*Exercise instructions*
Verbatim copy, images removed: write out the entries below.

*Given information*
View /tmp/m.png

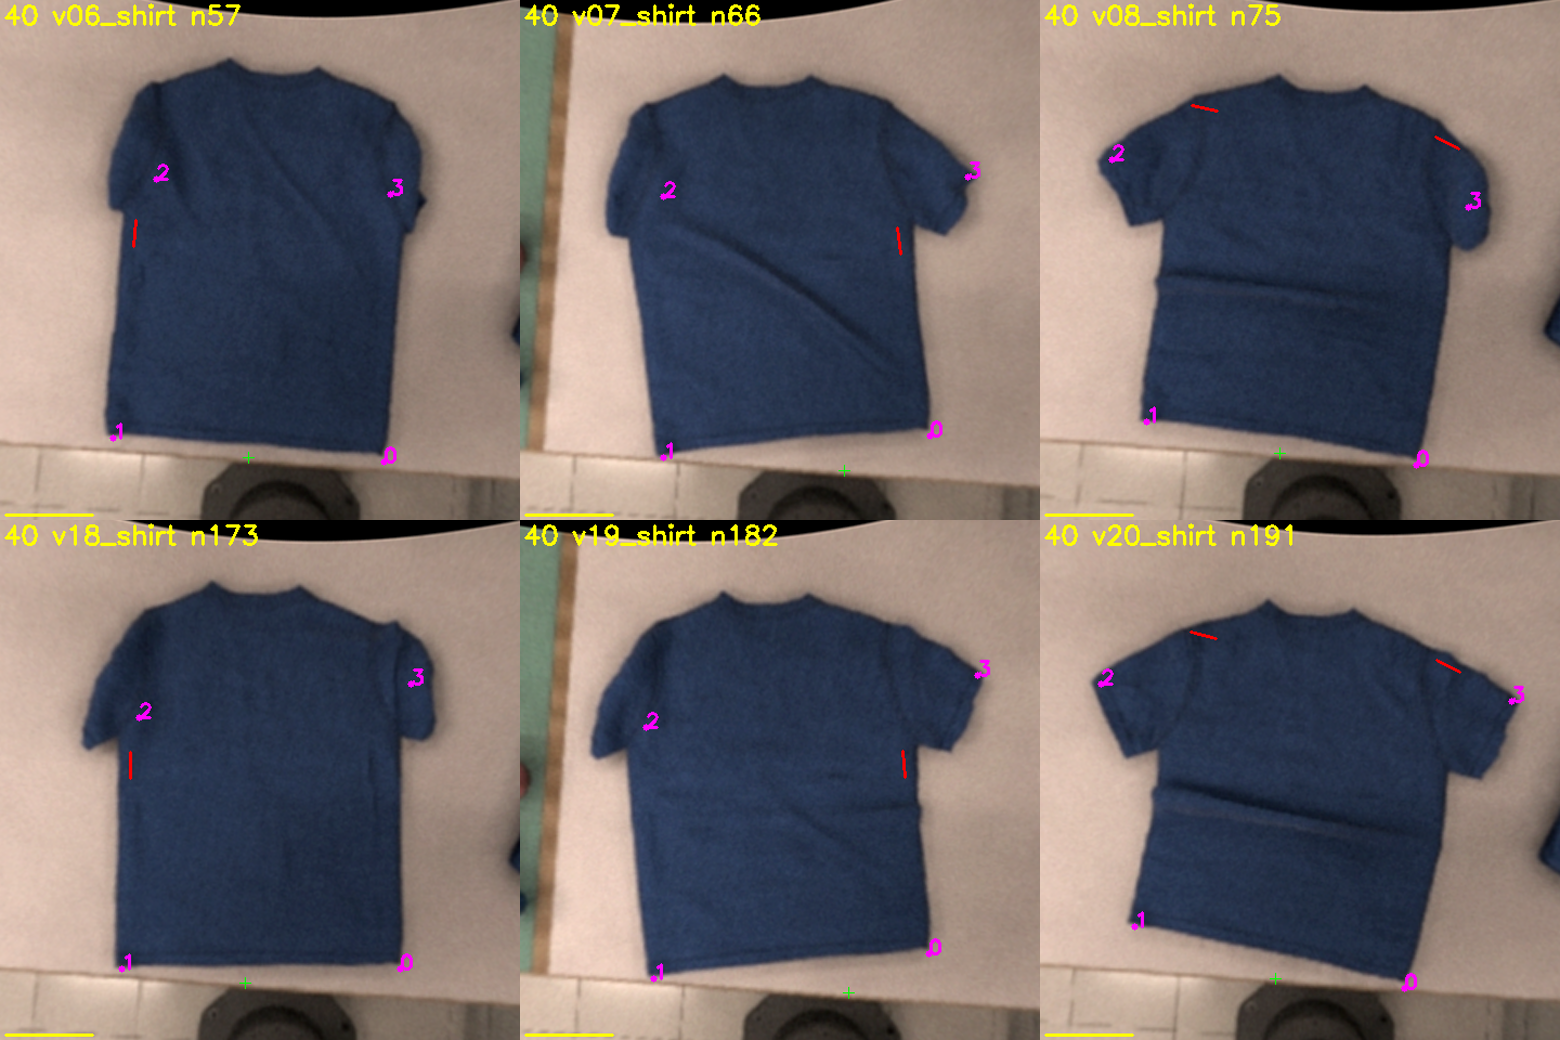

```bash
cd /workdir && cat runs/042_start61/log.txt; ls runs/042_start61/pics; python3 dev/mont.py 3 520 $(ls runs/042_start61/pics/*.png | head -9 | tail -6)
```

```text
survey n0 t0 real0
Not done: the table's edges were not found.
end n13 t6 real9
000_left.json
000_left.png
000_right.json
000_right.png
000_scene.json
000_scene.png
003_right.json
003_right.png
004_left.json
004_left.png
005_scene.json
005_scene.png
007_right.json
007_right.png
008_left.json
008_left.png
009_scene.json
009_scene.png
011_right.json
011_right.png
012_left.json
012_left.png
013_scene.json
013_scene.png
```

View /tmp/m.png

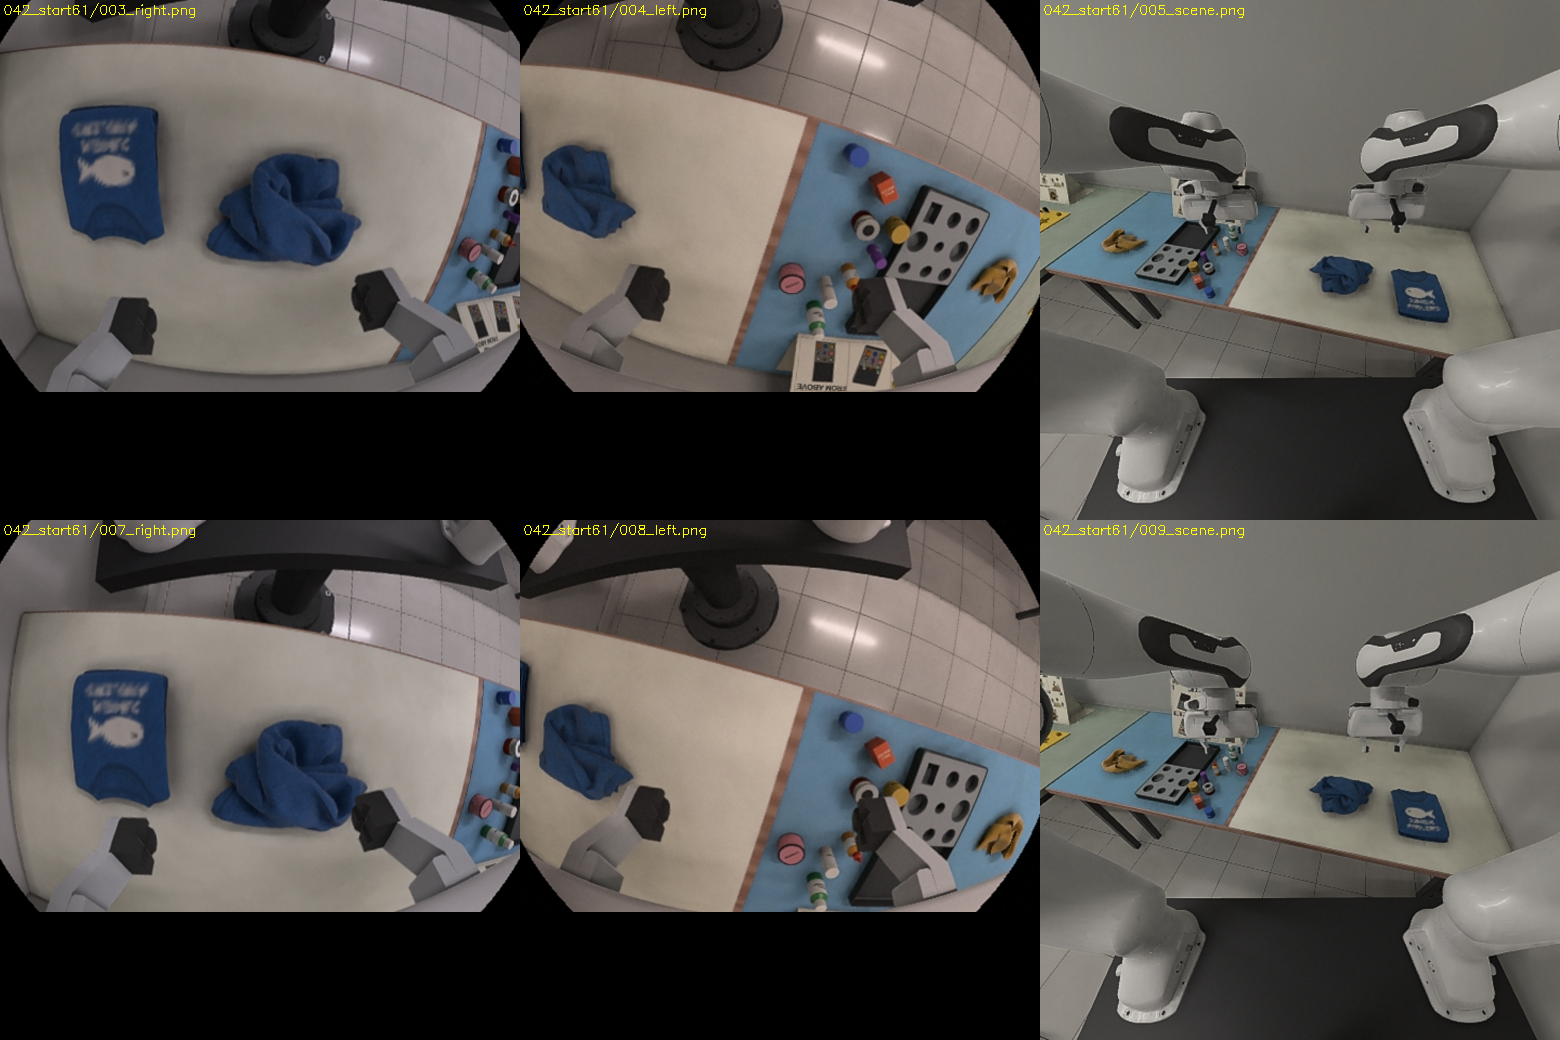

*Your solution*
View /tmp/m.png


```bash
cd /workdir && cat runs/042_start61/log.txt; ls runs/042_start61/pics; python3 dev/mont.py 3 520 $(ls runs/042_start61/pics/*.png | head -9 | tail -6)
```

```text
survey n0 t0 real0
Not done: the table's edges were not found.
end n13 t6 real9
000_left.json
000_left.png
000_right.json
000_right.png
000_scene.json
000_scene.png
003_right.json
003_right.png
004_left.json
004_left.png
005_scene.json
005_scene.png
007_right.json
007_right.png
008_left.json
008_left.png
009_scene.json
009_scene.png
011_right.json
011_right.png
012_left.json
012_left.png
013_scene.json
013_scene.png
```

View /tmp/m.png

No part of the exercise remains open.